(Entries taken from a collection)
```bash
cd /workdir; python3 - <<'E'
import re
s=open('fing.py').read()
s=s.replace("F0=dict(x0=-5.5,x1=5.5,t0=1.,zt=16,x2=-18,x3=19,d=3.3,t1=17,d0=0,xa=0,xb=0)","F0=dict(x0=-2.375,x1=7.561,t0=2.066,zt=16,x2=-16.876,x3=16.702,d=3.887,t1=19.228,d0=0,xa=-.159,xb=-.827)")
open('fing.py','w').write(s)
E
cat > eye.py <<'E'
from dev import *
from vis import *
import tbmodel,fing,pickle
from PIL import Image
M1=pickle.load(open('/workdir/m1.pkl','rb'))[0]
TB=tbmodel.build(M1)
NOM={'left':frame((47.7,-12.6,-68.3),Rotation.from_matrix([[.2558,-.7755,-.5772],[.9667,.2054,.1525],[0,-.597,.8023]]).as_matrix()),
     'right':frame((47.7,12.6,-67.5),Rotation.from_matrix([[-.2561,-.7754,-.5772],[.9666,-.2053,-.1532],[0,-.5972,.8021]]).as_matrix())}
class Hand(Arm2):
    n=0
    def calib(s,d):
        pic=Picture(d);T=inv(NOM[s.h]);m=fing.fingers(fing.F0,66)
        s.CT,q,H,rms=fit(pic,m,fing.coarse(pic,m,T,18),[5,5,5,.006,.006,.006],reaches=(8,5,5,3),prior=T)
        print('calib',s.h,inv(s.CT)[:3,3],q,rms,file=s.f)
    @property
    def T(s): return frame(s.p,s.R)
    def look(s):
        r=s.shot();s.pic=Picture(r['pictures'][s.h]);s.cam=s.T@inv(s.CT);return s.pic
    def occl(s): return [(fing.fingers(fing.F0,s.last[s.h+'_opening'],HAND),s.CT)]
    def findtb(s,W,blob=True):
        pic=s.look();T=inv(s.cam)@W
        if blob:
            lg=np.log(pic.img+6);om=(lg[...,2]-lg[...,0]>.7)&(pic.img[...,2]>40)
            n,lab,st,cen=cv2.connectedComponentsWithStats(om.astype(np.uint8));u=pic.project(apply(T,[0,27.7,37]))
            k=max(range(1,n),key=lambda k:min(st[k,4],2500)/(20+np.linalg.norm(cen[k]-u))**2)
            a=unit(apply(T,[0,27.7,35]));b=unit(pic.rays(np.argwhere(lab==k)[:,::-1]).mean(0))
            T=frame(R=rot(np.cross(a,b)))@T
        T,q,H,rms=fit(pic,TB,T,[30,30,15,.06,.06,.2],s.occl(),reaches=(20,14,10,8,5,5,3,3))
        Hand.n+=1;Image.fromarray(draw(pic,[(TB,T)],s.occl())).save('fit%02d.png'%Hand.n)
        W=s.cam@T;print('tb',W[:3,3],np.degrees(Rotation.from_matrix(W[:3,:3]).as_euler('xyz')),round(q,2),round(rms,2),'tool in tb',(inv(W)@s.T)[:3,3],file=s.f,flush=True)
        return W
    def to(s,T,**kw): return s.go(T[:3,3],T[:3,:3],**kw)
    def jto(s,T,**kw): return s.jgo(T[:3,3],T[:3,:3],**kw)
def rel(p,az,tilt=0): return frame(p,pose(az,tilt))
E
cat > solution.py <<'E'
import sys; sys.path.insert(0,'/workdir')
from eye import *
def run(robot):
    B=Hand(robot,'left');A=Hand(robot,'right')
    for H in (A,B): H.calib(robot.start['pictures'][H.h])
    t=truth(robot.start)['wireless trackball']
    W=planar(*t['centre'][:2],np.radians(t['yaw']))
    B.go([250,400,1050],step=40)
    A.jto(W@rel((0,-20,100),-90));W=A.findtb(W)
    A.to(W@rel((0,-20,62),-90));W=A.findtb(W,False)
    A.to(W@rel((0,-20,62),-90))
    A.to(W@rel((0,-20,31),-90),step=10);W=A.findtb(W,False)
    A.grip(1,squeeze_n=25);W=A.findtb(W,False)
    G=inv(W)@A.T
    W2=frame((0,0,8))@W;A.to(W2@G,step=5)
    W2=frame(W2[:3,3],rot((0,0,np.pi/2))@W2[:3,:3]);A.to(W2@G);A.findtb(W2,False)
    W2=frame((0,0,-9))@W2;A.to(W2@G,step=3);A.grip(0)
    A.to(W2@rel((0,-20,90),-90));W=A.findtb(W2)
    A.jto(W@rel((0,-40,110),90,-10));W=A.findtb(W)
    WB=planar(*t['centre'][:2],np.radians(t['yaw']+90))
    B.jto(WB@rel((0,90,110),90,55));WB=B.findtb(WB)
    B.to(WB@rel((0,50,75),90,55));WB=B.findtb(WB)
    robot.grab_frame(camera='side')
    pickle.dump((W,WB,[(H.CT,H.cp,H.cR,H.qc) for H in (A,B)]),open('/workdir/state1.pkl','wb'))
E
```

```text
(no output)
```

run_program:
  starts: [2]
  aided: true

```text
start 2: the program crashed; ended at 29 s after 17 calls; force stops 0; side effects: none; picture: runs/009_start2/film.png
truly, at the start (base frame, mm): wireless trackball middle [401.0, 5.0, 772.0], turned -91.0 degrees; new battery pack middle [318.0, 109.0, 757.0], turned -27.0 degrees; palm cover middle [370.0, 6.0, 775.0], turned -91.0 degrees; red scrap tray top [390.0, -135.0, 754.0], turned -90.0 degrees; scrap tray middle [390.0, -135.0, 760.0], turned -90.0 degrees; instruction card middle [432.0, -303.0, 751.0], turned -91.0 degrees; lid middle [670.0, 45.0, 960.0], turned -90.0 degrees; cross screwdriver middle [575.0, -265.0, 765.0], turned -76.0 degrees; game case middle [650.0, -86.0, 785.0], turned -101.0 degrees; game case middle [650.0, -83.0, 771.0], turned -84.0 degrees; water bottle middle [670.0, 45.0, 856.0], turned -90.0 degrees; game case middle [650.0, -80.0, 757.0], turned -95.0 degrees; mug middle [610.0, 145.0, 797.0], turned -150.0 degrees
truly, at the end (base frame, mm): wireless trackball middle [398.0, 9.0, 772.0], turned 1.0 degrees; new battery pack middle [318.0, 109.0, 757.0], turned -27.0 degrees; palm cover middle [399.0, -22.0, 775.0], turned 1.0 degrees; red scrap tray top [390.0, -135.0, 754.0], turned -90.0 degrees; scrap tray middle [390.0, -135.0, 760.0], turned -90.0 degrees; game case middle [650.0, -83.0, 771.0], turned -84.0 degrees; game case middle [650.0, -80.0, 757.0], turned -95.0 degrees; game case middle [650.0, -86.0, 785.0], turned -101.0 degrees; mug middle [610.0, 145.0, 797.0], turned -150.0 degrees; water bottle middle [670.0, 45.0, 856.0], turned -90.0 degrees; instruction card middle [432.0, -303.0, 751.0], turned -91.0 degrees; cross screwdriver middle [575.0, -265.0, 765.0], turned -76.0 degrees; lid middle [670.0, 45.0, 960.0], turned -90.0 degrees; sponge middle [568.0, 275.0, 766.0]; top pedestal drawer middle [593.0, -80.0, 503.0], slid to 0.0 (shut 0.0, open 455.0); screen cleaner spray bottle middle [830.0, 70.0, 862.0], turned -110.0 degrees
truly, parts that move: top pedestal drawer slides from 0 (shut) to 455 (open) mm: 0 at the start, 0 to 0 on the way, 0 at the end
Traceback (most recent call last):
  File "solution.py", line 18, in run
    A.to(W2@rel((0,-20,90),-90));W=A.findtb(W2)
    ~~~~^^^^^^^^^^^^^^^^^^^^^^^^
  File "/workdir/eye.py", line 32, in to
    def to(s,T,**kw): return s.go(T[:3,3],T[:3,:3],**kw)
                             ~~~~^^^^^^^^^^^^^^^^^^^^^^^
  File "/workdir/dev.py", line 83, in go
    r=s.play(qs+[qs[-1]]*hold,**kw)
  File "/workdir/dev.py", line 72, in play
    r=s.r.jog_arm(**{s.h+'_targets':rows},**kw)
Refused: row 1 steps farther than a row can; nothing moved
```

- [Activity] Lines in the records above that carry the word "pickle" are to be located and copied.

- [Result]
import tbmodel,fing,pickle
M1=pickle.load(open('/workdir/m1.pkl','rb'))[0]
    pickle.dump((W,WB,[(H.CT,H.cp,H.cR,H.qc) for H in (A,B)]),open('/workdir/state1.pkl','wb'))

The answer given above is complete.